Gaining Equal Footing
The comptroller’s message was clear: Firms that had not been in the city’s traditional pool of senior managers would now be on equal footing with the Wall Street elite. “His going away from the standard rotation, which would have resulted [in the selection of] a big firm, opening it up. And including minority firms in that open competition—I certainly was impressed with that,” Reynolds told BE. Though based in the Windy City, much of Loop’s municipal bond sales team operates out of the firm’s 23,000-square-foot trading facility in lower Manhattan. Liu made clear that opening up the process was by no means a minority set-aside.

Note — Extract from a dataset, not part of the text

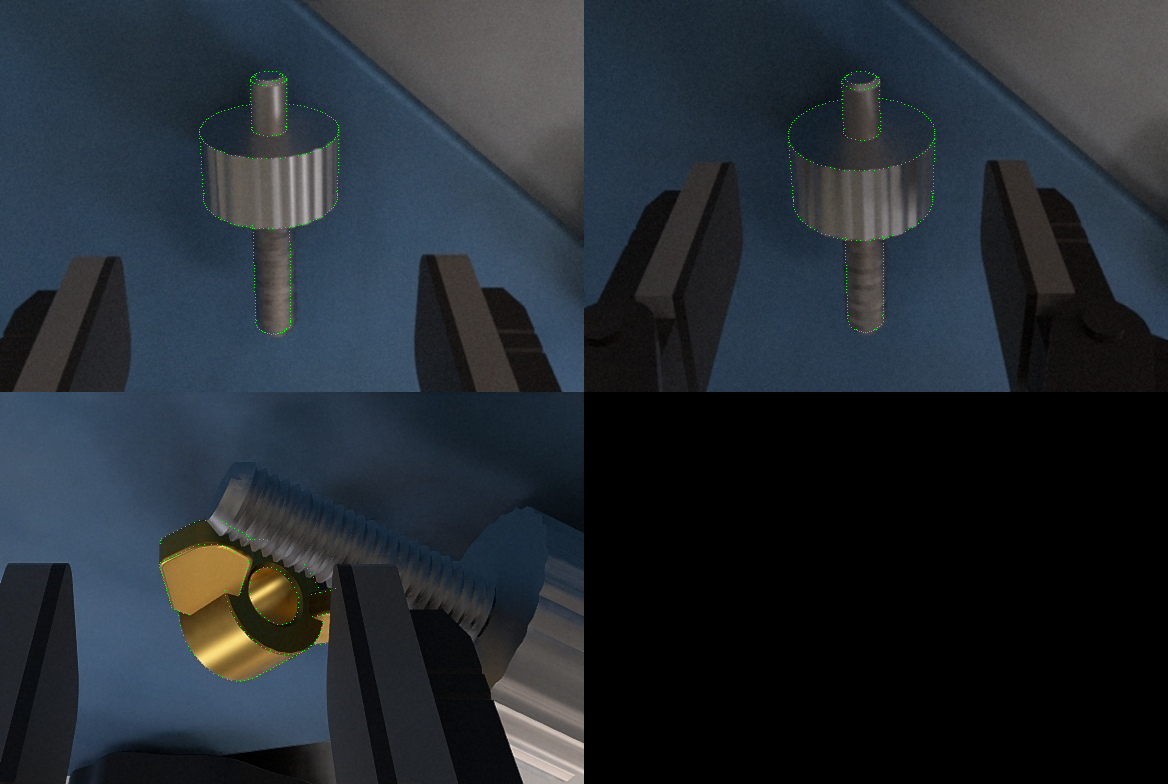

Loop Capital had just five business days to review volumes of data with Liu giving all competing banks a series of bonds and interest rate assumptions. Reynolds recalled in our report: “We got it on Monday and by Friday we had to come back with a structure that was most advantageous for New York City to pursue for a bond deal that would result in the most savings for New York City taxpayers.”
Scores of bankers had to prove their firm worthy, requiring them to master New York state finance law and arcane tax statutes. Loop’s efforts were led by Michael Jang, a former Merrill Lynch banker who oversaw quantitative analysis. He drove the team to develop “a proprietary linear optimization model’ to determine which existing bonds should be repurchased and the terms of issuance of new debt to fund that transaction. Loop Capital’s presentation revealed a reduction of taxpayers’ interest burden by $84 million. The Comptroller’s Office was so impressed with the model it boosted the bond sale from $800 million to $962.5 million. Asserted Reynolds: “It was probably one of the most exciting days since I’ve been in business. I have a list of priorities when I begin the year. They were in the top 10 of my focused priority list. It was very, very exciting.”
Due to Loop Capital’s acquisition of talent during the financial meltdown and its creativity and dexterity in structuring the deal, BE concluded, David was able to slay the Wall Street Goliaths.